At the core of the mammalian circadian clock is a negative feedback loop in which the dimeric transcription factor CLOCK-BMAL1 drives processes that in turn suppress its transcriptional activity. To gain insight into the mechanisms of circadian feedback, we analyzed mouse protein complexes containing BMAL1. Receptor for activated C kinase–1 (RACK1) and protein kinase C–α (PKCα) were recruited in a circadian manner into a nuclear BMAL1 complex during the negative feedback phase of the cycle. Overexpression of RACK1 and PKCα suppressed CLOCK-BMAL1 transcriptional activity, and RACK1 stimulated phosphorylation of BMAL1 by PKCα in vitro.
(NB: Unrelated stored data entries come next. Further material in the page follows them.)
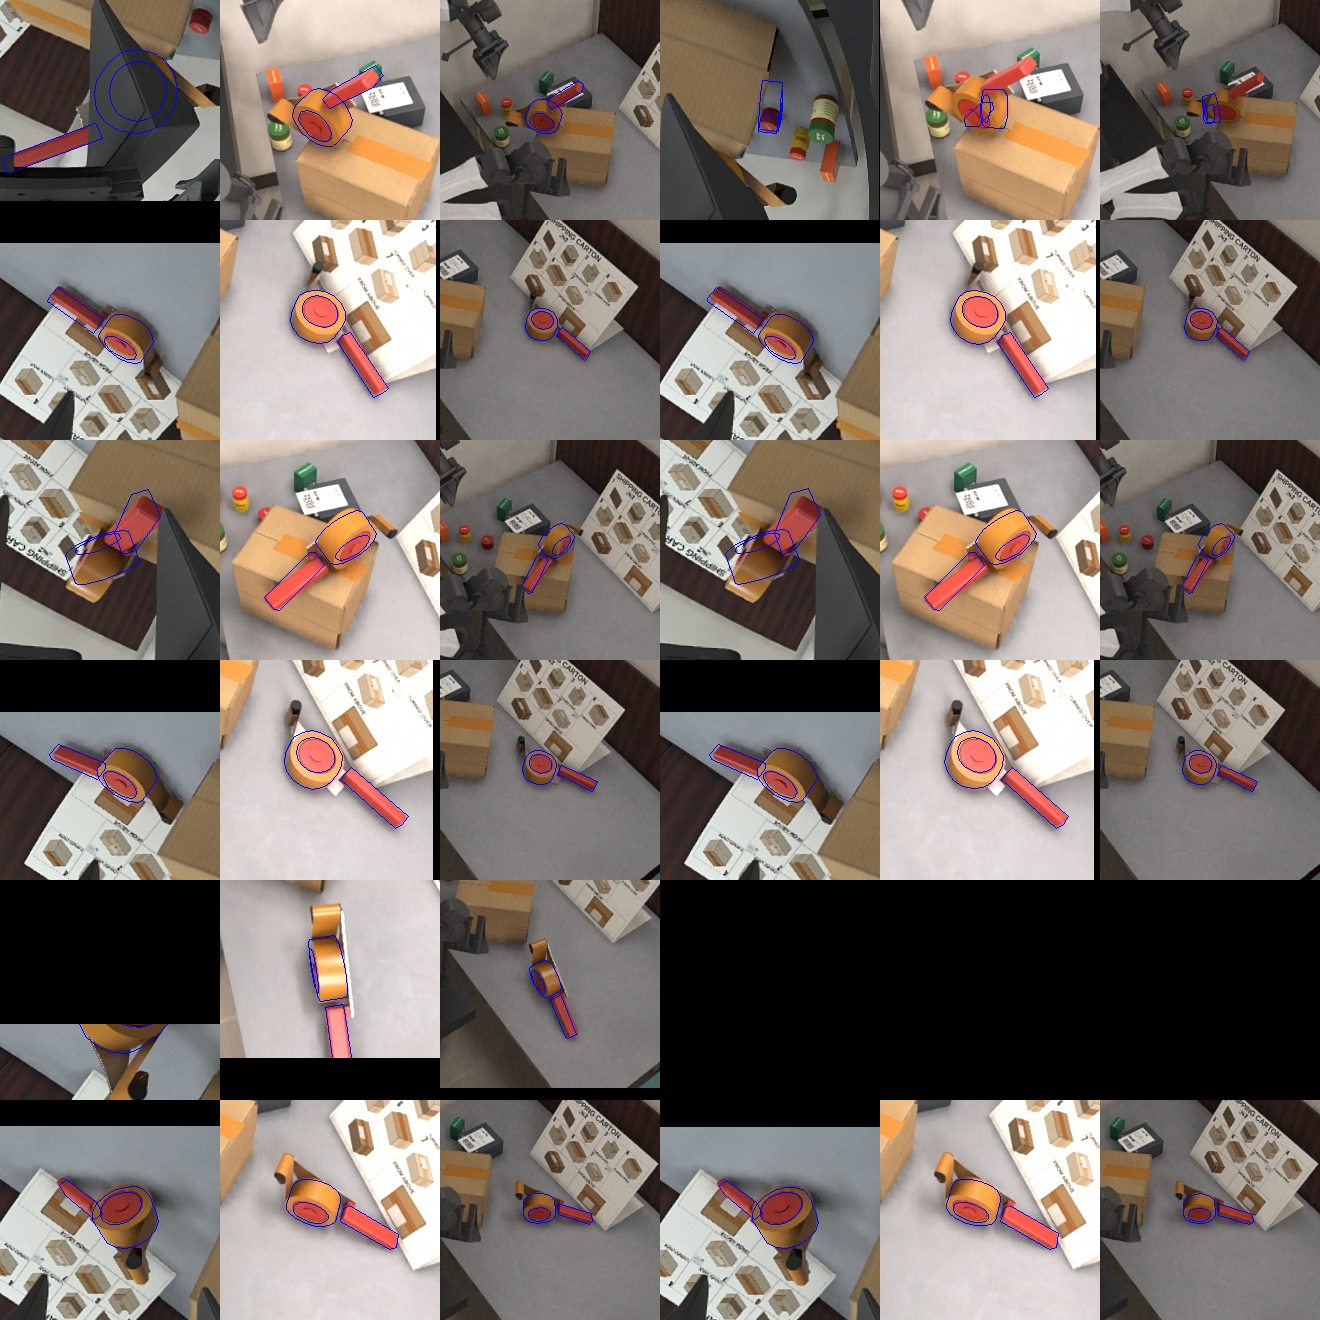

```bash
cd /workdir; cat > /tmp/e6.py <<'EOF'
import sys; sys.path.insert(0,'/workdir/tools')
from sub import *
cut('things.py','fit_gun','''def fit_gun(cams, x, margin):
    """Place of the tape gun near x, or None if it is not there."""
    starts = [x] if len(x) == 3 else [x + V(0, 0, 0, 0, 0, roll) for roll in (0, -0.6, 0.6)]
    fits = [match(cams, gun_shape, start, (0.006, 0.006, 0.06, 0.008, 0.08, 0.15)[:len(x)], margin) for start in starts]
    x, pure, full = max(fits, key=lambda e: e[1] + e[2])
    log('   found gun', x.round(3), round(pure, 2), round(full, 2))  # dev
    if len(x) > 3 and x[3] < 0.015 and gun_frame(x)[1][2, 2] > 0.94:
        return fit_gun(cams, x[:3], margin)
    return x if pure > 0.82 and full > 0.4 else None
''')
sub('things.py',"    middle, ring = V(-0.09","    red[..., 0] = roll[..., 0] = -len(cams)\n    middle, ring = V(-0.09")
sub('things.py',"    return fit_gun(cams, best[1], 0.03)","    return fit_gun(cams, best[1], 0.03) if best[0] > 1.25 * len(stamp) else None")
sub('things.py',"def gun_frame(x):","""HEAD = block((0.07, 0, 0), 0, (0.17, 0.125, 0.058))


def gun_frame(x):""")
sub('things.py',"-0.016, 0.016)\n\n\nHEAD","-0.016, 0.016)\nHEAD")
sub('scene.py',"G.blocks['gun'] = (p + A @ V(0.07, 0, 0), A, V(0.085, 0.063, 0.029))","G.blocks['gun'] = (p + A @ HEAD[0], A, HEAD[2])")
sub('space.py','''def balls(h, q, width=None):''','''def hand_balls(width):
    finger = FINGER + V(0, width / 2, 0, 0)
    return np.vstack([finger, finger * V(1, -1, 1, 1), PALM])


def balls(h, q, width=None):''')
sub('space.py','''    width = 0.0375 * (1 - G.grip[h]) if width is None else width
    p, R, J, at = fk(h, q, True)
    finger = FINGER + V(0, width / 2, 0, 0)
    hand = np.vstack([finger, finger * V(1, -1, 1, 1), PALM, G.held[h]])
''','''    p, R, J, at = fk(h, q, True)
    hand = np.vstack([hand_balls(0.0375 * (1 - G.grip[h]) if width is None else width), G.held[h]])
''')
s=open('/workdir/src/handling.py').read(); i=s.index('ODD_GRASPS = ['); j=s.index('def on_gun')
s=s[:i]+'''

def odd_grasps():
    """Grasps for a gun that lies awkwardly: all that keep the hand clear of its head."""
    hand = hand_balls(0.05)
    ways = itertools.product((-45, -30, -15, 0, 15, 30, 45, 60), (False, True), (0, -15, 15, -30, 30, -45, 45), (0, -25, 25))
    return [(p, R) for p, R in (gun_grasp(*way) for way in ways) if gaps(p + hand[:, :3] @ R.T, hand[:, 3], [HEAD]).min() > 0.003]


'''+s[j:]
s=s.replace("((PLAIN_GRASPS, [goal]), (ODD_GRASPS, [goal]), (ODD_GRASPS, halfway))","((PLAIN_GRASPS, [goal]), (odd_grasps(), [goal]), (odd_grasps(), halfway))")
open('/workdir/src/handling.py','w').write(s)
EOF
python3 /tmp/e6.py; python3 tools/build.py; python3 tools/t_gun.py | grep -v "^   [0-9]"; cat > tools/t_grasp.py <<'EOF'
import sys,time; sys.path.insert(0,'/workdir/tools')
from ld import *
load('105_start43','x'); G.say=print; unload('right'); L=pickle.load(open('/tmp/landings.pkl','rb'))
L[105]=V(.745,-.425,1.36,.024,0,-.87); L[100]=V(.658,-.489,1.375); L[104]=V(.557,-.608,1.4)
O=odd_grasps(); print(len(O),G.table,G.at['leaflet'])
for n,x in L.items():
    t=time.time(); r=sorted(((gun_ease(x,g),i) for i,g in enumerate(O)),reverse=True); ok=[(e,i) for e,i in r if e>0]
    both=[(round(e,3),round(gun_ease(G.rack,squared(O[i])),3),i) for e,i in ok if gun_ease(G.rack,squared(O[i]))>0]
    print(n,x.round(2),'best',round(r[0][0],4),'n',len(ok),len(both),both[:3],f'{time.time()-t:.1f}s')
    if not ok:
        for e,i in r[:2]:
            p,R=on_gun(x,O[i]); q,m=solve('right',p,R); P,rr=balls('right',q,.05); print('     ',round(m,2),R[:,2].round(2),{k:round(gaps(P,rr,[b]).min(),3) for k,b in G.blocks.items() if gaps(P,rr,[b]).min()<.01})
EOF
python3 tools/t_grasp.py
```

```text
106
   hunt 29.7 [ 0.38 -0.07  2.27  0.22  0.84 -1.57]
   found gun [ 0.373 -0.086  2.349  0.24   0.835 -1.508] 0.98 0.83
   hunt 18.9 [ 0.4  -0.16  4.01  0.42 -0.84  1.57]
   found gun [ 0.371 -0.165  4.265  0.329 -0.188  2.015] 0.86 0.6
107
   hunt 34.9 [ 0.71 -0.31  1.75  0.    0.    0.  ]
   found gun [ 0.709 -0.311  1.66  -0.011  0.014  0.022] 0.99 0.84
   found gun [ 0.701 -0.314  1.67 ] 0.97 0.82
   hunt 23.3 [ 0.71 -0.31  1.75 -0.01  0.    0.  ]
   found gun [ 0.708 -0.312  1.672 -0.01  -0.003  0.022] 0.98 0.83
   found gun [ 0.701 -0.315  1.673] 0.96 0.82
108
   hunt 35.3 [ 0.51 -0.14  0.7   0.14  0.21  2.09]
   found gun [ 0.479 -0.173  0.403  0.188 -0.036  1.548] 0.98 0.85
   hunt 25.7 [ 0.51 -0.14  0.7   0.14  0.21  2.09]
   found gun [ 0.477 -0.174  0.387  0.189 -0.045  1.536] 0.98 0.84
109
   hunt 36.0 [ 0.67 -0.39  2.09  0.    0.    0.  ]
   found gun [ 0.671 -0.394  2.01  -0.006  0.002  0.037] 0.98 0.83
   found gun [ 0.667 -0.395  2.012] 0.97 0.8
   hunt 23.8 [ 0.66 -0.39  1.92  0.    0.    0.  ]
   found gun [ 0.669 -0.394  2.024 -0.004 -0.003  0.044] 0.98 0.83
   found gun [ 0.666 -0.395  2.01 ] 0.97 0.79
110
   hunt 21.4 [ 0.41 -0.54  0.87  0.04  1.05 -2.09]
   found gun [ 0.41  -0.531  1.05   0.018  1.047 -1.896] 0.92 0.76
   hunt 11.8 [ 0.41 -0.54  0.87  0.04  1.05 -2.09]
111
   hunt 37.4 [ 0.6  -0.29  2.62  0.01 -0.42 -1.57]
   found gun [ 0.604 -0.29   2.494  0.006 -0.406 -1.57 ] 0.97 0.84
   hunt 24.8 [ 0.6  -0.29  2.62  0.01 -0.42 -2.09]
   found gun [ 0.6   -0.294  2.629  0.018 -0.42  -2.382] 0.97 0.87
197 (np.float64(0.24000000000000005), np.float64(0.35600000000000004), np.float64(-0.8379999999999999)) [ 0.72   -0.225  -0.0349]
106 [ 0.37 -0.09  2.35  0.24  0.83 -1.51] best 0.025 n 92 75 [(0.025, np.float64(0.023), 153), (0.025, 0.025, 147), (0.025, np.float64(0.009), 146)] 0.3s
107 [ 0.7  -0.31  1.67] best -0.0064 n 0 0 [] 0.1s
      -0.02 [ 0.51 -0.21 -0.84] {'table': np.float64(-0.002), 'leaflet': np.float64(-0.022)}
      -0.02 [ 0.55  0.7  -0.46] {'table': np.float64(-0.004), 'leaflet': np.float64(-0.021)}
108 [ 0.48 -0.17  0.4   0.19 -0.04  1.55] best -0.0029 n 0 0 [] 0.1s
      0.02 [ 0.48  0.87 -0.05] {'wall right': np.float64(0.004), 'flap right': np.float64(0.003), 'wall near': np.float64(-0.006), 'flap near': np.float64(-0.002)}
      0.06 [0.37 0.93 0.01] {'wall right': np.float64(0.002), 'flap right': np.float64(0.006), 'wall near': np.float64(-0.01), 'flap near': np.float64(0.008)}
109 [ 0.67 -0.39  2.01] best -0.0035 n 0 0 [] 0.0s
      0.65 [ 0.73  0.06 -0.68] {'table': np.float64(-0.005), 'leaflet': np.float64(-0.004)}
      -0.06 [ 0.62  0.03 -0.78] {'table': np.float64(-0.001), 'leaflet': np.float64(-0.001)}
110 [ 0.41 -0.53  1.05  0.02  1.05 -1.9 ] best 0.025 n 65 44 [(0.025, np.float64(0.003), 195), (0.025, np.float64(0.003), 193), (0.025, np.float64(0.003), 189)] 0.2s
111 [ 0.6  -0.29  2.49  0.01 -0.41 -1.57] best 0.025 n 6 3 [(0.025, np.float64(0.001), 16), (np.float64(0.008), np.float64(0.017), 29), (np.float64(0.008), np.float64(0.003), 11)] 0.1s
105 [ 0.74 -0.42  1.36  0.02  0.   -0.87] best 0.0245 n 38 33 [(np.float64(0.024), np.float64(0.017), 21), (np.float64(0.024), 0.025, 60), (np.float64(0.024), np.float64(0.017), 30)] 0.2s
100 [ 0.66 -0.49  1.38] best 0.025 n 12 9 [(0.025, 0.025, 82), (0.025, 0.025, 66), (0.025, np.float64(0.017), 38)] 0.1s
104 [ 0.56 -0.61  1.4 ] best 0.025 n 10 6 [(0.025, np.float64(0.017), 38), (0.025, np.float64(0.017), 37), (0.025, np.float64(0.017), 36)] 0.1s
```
Depletion of endogenous RACK1 or PKCα from fibroblasts shortened the circadian period, demonstrating that both molecules function in the clock oscillatory mechanism. Thus, the classical PKC signaling pathway is not limited to relaying external stimuli but is rhythmically activated by internal processes, forming an integral part of the circadian feedback loop.

  • * These authors contributed equally to this work.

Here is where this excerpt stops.